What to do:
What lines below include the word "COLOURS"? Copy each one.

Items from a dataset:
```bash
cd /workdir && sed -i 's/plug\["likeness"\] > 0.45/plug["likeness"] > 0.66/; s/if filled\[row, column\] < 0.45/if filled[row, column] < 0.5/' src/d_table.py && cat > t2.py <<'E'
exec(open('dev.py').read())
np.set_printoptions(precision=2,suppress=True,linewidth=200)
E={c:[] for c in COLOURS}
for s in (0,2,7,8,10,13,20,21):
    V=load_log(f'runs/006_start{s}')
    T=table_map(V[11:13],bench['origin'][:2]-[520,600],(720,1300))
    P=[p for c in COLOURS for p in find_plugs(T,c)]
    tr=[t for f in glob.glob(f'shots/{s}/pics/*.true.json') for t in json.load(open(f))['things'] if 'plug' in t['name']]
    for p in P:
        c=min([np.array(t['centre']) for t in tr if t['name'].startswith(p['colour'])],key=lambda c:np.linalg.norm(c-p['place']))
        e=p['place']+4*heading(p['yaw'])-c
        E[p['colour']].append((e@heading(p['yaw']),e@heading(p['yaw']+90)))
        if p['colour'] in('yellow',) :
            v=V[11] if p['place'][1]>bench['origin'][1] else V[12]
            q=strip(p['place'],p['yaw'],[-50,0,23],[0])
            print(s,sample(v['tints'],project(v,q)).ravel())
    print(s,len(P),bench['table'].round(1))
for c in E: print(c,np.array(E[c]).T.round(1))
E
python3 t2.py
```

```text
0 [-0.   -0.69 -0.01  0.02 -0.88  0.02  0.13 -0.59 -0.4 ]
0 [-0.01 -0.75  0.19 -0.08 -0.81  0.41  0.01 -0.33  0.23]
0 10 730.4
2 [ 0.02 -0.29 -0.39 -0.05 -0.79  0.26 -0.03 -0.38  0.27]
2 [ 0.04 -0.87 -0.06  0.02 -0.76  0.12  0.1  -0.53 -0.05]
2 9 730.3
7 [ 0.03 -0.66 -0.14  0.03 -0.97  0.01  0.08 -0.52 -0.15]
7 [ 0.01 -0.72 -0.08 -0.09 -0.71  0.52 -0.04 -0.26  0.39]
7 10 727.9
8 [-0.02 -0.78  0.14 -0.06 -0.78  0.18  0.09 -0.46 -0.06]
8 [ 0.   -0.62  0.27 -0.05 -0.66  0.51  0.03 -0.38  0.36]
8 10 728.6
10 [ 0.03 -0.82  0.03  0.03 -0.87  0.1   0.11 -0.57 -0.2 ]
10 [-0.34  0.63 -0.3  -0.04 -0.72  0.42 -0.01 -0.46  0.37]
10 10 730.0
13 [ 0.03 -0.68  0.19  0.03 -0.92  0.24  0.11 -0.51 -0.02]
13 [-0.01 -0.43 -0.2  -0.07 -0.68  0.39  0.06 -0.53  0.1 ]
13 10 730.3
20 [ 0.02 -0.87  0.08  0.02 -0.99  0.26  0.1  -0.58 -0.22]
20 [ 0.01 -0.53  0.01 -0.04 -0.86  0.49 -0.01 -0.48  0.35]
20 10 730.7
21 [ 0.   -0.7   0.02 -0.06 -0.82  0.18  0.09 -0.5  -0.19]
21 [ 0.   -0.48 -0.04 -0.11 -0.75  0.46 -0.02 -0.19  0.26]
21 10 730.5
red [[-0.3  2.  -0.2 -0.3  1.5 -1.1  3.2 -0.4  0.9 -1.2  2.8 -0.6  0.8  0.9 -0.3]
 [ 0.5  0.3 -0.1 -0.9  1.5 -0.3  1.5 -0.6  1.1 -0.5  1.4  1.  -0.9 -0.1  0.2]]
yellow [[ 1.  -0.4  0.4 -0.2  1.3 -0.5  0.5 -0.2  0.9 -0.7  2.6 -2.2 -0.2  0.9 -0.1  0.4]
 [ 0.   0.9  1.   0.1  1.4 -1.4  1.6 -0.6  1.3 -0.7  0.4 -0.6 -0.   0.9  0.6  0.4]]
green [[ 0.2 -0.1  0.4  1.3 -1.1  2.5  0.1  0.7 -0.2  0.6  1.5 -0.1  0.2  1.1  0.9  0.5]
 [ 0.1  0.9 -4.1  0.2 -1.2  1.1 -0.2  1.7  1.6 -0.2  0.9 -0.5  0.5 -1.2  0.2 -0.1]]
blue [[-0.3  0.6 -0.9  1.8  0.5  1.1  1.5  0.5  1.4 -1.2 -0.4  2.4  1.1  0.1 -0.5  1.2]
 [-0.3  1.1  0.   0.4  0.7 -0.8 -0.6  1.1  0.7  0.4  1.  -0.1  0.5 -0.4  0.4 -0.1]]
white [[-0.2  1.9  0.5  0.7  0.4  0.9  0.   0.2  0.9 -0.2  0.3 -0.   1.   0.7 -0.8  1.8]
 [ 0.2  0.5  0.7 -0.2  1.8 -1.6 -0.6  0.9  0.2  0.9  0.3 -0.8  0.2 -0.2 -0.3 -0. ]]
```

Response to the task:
E={c:[] for c in COLOURS}
    P=[p for c in COLOURS for p in find_plugs(T,c)]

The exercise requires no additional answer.